I was just rebuilding my “ESX in a box” setup. I wanted to install an iSCSI Virtual San Appliance but why should I? Your answer probably is: well because you need shared storage to do a VMotion / HA / DRS etc. Yes you are completely right I do need shared storage to have these capabilities, but there’s no need for an iSCSI VSA or NFS appliance for that matter.
A while ago Bouke G. of Jume wrote a nice blog on how to set up shared storage without a SAN appliance. In short you just create an additional disk(scsi id 1:0) on the first ESX VM. Close down VMware Workstation and edit your .vmx file. I would suggest a copy and paste of the following lines and remove the duplicate lines. (scsi1:0.filename etc)
scsi1.present = “TRUE”
scsi1.virtualDev = “lsilogic”
scsi1.sharedBus = “VIRTUAL”
scsi1:0.present = “TRUE”
scsi1:0.fileName = “D:\Virtual Machines\shared_disk.vmdk”
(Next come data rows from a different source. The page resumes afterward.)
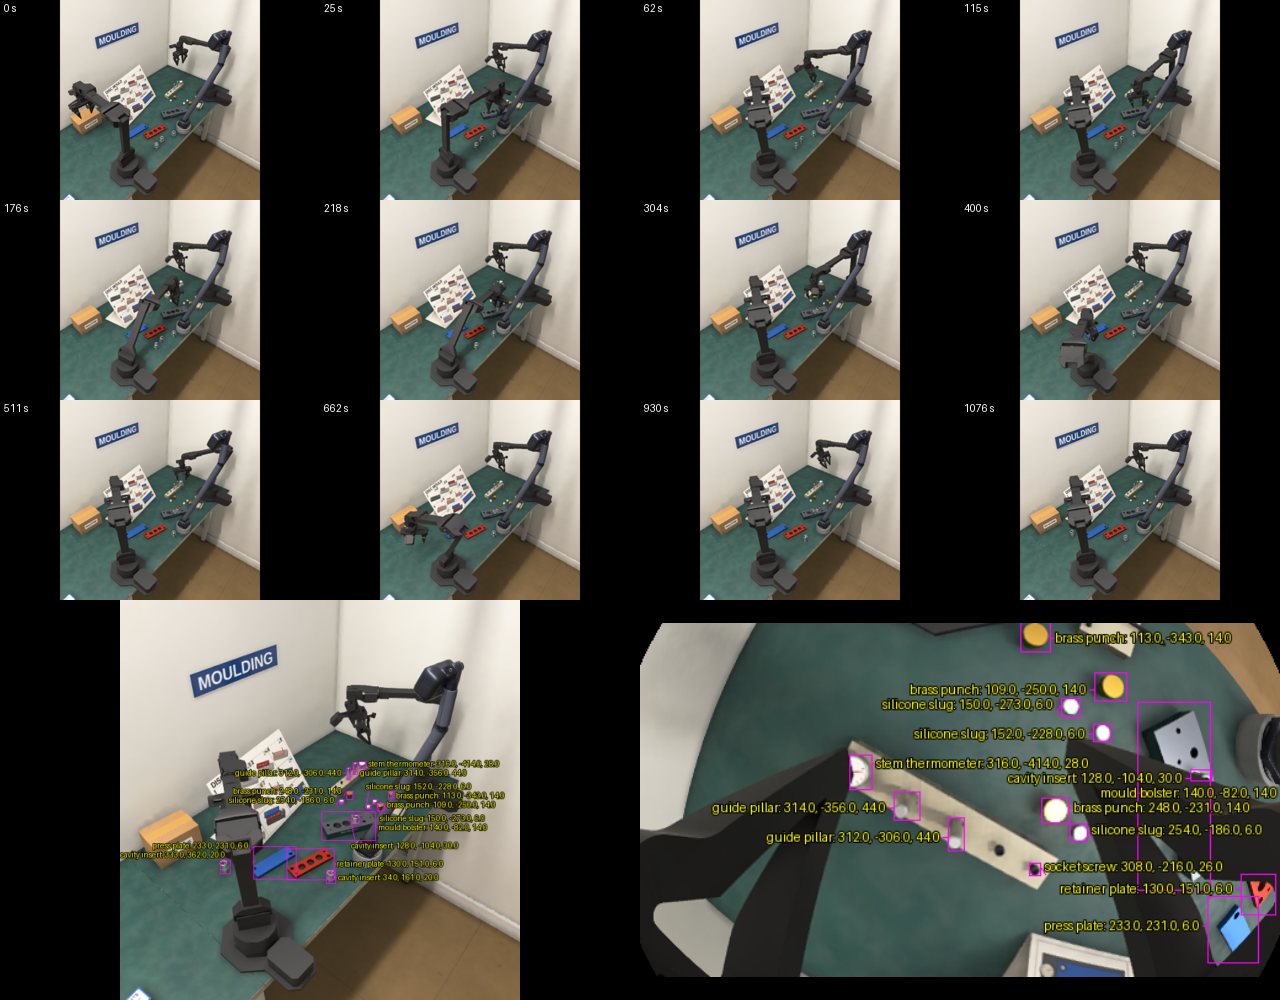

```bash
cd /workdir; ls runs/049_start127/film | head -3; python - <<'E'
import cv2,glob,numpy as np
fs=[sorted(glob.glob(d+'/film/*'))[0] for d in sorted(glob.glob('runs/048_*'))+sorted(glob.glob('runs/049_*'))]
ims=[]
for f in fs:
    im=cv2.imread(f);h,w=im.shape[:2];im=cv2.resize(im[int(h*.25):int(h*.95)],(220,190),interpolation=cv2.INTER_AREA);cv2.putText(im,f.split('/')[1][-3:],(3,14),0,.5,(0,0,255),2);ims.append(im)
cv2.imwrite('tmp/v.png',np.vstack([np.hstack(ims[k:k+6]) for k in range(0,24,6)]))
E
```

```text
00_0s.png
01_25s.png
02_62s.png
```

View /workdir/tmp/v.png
scsi1:0.mode = “independent-persistent”
scsi1:0.redo = “”disk.locking = “FALSE”
diskLib.dataCacheMaxSize = “0″
diskLib.dataCacheMaxReadAheadSize = “0″
diskLib.dataCacheMinReadAheadSize = “0″
diskLib.dataCachePageSize = “4096″
diskLib.maxUnsyncedWrites = “0″
Now copy the correct .vmx entries to the second ESX VM’s .vmx file and just boot them up. It’s as simple as that. Yes I know setting up iSCSI isn’t difficult but this will save you precious memory, especially when running this as a demo kit on your laptop!



One reason to setup a virtual SAN is to test Site Recovery Manager. This is because it only works with a known 3th party replication adapater like Netapp. I wrote a document about it with a setup of the Netapp simulator@ http://www.tendam.info
The fun is that you can use this simulator to supply esx with an iscsi lun, a raw lun or NFS and test storage migration, vmotion and other stuff. It just works like a real netapp appliance.
Thanks for this tip, this is much easier to sertup and test shared storage options!